Denis Coffey

Personal information
- Native name: Donncha Ó Cofaigh (Irish)
- Born: 1983 (age 42–43) Sliabh gCua, County Waterford, Ireland
- Height: 5 ft 8 in (173 cm)

Sport
- Sport: Hurling
- Position: Right corner-back

Club
- Years: Club
- Sliabh gCua–St Mary's

Club titles
- Football / Hurling
- Waterford titles: 0 / 0

Inter-county*
- Years: County / Apps (scores)
- 2001-present: Waterford / 6 (0-1)

Inter-county titles
- Munster titles: 0
- All-Irelands: 0
- NHL: 0
- All Stars: 0
- *Inter County team apps and scores correct as of 19:10, 3 November 2012.

= Denis Coffey (hurler) =

Irish hurler

Denis Coffey (born 1983) is an Irish hurler who played as a right corner-back for the Waterford senior team.

Coffey joined the team during the 2004 National League and was a semi-regular member of the team until after the 2008. During that time he won Munster medals and one National League medal as a non-playing substitute.

At club level Coffey is a dual player with the Sliabh gCua–St Mary's club.

==Playing career==

===Club===

Coffey plays his club hurling with the St Mary's club while he also plays Gaelic football with the Sliabh gCua club.

In 2011 he won a junior football championship medal with Sliabh gCua.

===Inter-county===

Coffey first came to prominence on the inter-county scene as a member of the Waterford minor hurling team in 2001. He enjoyed little success in this grade.
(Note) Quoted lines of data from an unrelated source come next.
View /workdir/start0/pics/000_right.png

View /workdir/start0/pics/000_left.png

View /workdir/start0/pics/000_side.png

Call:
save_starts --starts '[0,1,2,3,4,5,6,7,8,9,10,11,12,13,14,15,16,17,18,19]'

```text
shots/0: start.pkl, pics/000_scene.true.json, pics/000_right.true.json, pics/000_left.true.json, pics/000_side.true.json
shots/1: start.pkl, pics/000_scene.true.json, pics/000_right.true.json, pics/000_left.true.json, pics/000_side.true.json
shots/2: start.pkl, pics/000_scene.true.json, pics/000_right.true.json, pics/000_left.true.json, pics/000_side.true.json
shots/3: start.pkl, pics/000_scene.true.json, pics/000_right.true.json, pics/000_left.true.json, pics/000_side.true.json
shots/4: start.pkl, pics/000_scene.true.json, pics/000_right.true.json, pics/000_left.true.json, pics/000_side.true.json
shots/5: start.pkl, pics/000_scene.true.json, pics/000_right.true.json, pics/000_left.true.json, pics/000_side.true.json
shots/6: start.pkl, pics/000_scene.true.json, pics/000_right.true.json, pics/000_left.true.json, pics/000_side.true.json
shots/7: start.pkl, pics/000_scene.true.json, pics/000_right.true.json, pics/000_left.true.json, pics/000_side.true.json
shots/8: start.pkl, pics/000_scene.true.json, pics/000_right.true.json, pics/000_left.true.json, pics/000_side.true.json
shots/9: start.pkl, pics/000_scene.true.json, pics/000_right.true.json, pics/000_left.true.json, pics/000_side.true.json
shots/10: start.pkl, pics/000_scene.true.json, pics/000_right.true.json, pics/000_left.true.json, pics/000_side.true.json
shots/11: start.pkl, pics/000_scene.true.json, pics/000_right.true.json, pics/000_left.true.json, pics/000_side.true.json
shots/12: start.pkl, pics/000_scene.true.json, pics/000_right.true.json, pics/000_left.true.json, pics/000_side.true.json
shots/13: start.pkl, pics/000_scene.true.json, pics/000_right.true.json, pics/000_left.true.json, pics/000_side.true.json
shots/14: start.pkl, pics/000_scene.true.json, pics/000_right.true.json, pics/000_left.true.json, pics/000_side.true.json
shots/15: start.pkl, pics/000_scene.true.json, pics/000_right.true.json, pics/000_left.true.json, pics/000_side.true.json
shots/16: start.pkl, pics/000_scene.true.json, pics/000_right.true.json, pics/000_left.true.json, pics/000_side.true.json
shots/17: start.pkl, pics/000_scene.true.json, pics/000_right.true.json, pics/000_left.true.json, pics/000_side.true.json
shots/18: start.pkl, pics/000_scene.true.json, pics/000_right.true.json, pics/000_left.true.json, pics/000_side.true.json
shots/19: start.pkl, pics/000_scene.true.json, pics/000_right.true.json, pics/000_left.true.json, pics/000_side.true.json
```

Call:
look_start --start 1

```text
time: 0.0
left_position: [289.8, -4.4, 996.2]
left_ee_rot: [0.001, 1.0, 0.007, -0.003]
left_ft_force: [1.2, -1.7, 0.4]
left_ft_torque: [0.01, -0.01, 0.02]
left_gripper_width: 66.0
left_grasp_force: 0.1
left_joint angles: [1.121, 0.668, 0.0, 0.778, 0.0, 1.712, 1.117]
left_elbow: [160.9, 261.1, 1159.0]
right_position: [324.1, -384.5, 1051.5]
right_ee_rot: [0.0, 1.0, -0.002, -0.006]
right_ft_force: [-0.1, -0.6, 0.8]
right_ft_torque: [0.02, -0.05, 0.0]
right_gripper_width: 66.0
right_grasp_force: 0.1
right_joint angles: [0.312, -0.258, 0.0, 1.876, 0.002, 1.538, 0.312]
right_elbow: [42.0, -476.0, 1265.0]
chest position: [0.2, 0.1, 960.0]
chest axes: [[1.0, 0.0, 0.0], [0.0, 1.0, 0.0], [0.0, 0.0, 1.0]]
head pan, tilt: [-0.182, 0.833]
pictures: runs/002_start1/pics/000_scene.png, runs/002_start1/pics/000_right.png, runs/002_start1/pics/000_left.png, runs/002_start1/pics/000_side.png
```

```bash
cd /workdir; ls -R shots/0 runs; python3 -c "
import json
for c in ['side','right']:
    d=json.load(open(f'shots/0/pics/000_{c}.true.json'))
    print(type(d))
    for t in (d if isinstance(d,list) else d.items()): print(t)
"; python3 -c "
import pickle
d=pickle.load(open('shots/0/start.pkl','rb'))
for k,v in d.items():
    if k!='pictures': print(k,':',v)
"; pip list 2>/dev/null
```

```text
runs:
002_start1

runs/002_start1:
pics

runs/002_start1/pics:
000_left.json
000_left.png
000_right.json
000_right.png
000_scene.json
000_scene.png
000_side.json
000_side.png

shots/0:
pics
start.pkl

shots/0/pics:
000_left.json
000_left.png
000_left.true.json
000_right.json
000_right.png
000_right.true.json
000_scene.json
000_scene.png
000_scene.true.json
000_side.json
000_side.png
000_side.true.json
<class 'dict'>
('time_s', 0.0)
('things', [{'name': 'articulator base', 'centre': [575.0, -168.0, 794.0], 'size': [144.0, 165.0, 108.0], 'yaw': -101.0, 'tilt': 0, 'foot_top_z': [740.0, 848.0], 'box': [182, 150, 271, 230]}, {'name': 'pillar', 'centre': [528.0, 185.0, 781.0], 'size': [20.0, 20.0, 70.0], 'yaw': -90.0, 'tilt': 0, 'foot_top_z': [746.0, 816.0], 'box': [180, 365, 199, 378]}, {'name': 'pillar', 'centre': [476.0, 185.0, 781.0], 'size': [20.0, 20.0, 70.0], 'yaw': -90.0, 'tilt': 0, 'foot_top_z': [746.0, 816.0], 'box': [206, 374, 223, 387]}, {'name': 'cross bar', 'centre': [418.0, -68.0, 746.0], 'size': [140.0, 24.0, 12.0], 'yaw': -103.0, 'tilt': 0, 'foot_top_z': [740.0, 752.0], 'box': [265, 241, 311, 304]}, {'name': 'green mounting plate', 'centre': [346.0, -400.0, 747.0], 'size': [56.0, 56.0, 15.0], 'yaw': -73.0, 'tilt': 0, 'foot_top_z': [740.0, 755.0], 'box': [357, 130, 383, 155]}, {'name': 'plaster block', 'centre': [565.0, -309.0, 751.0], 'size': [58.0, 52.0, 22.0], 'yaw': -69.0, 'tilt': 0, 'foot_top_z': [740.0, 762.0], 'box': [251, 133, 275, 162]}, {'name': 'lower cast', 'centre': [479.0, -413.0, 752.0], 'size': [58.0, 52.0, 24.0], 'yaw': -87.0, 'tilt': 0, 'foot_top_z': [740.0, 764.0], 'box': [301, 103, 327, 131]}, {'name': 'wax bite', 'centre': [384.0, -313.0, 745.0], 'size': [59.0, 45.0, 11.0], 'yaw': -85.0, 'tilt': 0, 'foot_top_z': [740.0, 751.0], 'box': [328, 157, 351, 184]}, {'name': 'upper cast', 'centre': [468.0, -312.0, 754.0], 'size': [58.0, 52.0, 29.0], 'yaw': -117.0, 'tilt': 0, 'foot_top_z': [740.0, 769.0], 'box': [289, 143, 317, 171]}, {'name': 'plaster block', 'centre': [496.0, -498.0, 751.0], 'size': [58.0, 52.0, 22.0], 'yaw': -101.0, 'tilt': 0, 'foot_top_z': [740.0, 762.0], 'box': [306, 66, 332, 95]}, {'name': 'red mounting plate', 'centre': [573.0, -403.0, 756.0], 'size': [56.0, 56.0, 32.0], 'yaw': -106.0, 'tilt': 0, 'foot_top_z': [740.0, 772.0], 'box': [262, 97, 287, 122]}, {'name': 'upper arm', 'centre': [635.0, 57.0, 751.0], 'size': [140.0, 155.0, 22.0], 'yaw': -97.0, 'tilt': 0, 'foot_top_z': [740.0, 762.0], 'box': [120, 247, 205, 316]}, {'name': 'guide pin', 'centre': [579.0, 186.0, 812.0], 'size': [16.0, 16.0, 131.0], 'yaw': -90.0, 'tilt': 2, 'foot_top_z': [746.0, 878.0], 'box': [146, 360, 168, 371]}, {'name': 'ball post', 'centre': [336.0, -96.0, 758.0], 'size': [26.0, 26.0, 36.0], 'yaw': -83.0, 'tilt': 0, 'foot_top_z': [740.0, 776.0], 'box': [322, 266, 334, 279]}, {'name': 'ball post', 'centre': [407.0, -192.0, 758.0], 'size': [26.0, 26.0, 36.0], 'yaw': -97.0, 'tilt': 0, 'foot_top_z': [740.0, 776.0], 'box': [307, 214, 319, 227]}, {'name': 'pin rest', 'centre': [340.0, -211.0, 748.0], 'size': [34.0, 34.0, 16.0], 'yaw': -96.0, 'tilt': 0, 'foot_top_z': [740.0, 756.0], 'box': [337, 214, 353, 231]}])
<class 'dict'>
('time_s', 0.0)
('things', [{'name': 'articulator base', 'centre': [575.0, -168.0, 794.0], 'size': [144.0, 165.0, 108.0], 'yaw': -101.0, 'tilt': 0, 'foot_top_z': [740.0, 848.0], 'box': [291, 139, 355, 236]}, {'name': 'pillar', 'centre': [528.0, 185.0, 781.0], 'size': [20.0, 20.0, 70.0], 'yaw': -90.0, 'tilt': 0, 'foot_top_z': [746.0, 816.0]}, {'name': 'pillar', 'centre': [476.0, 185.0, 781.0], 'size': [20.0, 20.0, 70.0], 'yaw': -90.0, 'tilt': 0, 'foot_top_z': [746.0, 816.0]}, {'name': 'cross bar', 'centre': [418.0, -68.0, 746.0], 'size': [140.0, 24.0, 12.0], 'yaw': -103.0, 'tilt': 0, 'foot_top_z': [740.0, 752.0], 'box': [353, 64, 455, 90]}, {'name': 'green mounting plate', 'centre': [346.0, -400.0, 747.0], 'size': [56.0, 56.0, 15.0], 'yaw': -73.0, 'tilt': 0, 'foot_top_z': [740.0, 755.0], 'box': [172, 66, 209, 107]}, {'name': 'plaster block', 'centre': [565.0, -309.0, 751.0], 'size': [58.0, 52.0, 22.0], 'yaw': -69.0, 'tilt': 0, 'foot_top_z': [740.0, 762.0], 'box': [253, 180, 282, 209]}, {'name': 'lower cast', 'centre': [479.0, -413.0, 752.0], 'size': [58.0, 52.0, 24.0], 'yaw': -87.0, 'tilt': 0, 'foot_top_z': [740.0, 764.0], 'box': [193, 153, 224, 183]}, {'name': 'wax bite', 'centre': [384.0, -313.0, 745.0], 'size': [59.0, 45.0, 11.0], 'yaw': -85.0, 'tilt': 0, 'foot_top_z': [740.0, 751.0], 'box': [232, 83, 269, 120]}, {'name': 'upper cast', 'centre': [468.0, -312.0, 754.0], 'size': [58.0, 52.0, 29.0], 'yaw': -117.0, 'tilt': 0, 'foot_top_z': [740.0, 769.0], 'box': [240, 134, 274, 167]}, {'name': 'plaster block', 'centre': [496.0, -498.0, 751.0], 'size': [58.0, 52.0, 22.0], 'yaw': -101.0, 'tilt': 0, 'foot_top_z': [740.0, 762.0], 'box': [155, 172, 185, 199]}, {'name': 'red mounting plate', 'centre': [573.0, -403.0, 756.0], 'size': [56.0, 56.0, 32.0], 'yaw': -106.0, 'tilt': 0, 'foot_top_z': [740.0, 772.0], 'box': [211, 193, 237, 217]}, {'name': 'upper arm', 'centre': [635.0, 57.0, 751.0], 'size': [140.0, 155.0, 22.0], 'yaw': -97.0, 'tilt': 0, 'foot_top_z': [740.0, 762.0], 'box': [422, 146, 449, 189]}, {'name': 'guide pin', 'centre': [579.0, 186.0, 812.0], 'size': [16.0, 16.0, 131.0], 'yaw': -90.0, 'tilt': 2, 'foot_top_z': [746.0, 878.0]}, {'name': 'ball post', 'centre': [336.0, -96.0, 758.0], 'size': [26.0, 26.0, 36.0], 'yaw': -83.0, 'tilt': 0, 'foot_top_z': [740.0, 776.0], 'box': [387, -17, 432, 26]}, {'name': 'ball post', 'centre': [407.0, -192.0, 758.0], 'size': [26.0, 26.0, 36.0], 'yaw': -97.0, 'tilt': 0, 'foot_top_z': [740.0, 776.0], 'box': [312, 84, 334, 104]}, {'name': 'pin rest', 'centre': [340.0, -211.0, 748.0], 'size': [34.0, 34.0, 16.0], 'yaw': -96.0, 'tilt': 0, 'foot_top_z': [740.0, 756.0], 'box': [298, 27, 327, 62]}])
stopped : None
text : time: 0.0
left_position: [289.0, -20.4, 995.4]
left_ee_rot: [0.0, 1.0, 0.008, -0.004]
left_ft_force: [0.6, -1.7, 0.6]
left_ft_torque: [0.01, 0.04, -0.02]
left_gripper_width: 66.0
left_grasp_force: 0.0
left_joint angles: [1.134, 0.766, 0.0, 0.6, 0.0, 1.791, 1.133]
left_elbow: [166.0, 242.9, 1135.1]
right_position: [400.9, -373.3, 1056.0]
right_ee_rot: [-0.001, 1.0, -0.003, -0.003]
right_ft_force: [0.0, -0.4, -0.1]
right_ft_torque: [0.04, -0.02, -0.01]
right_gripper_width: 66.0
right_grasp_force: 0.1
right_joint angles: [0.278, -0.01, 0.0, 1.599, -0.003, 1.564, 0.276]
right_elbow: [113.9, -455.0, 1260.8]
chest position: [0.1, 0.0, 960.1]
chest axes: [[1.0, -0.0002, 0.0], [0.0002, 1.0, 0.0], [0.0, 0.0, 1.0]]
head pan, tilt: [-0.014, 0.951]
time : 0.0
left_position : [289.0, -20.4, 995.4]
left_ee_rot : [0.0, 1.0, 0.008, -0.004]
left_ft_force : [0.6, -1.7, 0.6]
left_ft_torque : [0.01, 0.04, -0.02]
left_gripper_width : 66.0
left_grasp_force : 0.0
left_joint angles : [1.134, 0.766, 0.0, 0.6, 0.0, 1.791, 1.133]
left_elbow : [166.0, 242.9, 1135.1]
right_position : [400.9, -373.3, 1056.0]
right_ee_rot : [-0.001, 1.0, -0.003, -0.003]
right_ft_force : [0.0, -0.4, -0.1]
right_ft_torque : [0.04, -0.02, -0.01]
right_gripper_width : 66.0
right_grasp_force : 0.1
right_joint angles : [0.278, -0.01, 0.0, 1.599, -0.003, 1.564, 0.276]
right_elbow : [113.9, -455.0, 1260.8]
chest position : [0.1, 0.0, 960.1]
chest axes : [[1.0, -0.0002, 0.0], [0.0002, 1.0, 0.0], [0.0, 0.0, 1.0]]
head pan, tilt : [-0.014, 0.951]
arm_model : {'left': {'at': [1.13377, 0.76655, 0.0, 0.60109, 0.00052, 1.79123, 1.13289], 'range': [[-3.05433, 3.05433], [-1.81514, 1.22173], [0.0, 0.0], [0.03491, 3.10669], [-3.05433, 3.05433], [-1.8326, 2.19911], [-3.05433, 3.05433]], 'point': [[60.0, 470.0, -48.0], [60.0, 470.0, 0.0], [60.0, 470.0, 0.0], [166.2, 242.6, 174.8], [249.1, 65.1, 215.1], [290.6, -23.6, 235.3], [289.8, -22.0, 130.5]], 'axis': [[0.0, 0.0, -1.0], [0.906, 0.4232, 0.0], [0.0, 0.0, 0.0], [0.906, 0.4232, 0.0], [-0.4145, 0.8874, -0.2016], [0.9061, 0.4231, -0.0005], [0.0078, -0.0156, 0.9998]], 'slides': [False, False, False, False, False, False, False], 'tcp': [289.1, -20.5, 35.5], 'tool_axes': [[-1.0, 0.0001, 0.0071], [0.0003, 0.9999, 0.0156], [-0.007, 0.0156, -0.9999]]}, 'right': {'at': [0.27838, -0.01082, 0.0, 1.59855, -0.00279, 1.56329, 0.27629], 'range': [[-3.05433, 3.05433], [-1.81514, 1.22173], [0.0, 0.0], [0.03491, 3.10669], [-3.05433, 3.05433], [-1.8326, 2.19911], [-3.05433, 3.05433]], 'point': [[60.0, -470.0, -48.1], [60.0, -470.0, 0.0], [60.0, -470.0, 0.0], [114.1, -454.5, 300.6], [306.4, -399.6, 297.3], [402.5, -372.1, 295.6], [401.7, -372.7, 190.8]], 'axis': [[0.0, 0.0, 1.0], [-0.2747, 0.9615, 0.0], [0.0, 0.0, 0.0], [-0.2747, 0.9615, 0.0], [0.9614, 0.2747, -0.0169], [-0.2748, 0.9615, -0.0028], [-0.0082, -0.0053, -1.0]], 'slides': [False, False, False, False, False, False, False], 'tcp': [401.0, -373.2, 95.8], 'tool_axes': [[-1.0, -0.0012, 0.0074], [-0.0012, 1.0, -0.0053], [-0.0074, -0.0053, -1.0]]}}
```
Coffey made his senior debut for Waterford in a National League game against Laois in 2004. He played a number of games during that campaign; however, he played no part in Waterford's successful Munster campaign later that season.

In 2007 he won a National League medal as a non-playing substitute when Waterford defeated Kilkenny by 0-20 to 0-18 in the final.

The following year Coffey was an unused substitute as Waterford faced a heavy 3-30 to 1-13 defeat by Kilkenny in the All-Ireland final.